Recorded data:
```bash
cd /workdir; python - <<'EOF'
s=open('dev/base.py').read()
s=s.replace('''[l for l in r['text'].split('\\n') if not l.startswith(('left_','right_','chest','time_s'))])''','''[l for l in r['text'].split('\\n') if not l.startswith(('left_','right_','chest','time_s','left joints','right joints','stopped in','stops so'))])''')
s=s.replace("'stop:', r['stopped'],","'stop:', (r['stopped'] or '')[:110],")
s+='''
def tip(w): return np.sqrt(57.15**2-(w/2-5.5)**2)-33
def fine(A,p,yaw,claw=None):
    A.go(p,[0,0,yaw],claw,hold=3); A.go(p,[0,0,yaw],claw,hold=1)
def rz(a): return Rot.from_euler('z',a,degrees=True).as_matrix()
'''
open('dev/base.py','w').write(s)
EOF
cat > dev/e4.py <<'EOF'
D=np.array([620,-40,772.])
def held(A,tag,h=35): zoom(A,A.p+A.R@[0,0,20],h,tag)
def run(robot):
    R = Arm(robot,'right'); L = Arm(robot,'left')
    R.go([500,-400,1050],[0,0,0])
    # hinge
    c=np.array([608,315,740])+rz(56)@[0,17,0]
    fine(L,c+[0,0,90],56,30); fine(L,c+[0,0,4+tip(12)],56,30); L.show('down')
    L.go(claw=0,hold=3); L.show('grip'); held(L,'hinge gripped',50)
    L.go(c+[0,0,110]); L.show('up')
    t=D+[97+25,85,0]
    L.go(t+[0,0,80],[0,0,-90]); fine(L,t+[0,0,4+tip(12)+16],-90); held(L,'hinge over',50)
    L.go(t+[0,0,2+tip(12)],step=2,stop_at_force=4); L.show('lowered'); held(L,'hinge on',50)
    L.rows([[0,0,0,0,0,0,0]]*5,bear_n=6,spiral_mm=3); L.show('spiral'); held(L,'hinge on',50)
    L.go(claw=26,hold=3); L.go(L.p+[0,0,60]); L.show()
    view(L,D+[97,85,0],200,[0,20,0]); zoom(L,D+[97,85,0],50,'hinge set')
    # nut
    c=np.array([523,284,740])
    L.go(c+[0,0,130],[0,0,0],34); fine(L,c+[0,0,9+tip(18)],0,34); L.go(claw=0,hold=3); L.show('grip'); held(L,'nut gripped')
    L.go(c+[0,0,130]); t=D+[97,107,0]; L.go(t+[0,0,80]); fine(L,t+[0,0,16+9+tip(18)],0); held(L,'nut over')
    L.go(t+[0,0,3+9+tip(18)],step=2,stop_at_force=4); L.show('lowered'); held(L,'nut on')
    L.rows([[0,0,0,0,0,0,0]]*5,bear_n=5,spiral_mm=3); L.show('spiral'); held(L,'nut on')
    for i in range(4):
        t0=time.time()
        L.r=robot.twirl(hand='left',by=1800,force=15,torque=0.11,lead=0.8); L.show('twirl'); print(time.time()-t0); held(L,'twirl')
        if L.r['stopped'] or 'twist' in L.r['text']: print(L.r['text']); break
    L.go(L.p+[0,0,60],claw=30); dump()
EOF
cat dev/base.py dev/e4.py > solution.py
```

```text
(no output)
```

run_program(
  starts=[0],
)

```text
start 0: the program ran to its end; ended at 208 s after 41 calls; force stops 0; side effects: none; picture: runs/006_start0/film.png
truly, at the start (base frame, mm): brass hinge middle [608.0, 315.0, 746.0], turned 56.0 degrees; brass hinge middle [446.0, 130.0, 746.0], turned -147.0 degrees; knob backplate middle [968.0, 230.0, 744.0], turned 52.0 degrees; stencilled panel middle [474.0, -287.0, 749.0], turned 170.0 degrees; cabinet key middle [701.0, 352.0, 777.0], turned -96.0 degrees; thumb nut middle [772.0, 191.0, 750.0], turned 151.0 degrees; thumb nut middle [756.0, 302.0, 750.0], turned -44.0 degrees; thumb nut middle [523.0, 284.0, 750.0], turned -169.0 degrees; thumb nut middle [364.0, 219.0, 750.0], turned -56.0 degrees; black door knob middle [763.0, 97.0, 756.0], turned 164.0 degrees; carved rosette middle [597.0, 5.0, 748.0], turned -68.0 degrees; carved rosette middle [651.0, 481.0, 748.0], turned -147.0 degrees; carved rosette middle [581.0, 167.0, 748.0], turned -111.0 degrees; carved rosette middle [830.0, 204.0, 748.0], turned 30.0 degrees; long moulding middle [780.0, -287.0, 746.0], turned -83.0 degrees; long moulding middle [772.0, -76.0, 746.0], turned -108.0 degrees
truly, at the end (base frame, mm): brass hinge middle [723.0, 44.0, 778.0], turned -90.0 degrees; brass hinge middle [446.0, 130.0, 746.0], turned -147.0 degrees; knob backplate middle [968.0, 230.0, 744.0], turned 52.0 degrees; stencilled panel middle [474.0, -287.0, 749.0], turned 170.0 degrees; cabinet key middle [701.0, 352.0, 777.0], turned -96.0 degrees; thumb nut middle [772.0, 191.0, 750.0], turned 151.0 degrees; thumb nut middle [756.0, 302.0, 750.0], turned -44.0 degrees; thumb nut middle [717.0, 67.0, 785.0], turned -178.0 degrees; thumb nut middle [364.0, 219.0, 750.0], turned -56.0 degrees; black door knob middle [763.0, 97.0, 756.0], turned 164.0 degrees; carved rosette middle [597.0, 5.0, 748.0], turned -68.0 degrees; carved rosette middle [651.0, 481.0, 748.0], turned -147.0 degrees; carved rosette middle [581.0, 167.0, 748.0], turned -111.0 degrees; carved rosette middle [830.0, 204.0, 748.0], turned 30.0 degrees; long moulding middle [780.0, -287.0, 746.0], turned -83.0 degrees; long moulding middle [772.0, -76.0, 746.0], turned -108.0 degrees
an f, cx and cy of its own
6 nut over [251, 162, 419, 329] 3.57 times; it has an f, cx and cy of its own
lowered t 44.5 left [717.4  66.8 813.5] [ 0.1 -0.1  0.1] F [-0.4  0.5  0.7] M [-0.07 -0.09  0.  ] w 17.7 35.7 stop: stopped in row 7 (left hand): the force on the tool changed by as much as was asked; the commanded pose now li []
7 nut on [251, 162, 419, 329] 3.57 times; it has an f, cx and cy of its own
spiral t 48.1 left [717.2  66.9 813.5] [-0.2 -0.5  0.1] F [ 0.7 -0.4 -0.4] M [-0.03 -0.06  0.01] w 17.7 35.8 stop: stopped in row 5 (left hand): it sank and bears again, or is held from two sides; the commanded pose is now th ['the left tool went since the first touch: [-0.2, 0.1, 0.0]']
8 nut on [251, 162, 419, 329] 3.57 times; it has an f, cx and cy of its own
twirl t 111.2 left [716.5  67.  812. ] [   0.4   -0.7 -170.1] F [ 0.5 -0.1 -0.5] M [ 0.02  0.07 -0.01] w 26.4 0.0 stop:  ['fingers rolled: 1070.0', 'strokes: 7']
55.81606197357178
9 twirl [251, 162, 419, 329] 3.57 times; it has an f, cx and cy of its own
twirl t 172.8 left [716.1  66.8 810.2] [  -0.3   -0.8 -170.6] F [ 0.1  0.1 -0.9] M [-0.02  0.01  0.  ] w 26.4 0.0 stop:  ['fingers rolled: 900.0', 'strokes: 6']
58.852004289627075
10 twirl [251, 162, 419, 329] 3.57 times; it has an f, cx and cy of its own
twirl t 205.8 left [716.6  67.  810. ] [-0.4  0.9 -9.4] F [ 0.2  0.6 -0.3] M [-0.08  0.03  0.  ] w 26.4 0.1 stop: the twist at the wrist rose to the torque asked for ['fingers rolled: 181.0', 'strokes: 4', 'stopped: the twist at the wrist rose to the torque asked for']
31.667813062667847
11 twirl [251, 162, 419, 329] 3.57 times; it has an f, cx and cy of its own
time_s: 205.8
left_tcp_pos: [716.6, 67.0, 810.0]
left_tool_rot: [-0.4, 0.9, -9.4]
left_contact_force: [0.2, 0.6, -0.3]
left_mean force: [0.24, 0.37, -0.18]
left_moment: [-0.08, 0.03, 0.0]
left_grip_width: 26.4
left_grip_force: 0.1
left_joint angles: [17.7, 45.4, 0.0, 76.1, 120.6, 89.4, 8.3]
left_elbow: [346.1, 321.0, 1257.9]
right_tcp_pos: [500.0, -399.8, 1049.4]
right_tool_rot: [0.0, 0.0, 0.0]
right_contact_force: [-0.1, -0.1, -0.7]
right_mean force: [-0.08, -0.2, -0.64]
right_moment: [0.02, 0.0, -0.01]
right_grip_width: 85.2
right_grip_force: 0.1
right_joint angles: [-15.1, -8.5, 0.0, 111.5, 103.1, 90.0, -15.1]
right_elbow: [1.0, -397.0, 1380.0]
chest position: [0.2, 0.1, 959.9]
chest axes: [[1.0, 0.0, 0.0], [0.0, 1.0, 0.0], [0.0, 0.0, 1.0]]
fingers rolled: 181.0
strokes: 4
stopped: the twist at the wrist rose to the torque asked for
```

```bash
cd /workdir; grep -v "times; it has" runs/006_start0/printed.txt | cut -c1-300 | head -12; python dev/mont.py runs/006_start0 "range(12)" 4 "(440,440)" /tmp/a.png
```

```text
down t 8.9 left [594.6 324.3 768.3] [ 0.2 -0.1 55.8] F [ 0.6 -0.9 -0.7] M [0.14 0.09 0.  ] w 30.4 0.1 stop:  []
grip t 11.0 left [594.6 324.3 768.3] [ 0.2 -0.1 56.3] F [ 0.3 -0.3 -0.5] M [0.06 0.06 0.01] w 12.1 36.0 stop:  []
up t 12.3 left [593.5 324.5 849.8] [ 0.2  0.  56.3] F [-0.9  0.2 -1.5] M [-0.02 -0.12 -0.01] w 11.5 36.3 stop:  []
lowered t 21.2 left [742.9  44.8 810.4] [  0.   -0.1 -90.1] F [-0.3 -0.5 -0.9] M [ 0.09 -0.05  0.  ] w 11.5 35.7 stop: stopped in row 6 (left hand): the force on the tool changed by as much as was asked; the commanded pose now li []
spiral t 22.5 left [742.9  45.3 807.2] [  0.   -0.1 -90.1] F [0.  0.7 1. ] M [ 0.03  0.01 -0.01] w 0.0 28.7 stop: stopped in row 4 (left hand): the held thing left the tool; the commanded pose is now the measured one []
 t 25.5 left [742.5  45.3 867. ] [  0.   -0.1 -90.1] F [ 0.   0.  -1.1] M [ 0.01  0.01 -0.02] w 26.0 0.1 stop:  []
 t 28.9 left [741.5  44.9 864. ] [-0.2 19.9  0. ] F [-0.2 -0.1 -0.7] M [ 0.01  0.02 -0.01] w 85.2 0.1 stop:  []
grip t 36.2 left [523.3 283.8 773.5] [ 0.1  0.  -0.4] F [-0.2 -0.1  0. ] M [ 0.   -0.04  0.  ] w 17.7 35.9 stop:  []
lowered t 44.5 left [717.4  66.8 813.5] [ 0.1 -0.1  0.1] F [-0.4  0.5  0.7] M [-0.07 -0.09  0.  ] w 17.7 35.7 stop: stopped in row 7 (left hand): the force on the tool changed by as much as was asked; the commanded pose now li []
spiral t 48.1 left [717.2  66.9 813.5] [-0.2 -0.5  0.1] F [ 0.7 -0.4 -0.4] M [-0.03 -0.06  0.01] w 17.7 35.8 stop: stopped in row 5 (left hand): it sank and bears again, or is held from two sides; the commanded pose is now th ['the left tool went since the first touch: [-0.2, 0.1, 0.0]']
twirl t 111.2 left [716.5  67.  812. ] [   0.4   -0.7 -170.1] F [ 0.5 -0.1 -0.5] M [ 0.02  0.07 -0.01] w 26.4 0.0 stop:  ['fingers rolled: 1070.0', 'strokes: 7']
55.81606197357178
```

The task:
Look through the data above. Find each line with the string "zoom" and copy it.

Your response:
def held(A,tag,h=35): zoom(A,A.p+A.R@[0,0,20],h,tag)
    view(L,D+[97,85,0],200,[0,20,0]); zoom(L,D+[97,85,0],50,'hinge set')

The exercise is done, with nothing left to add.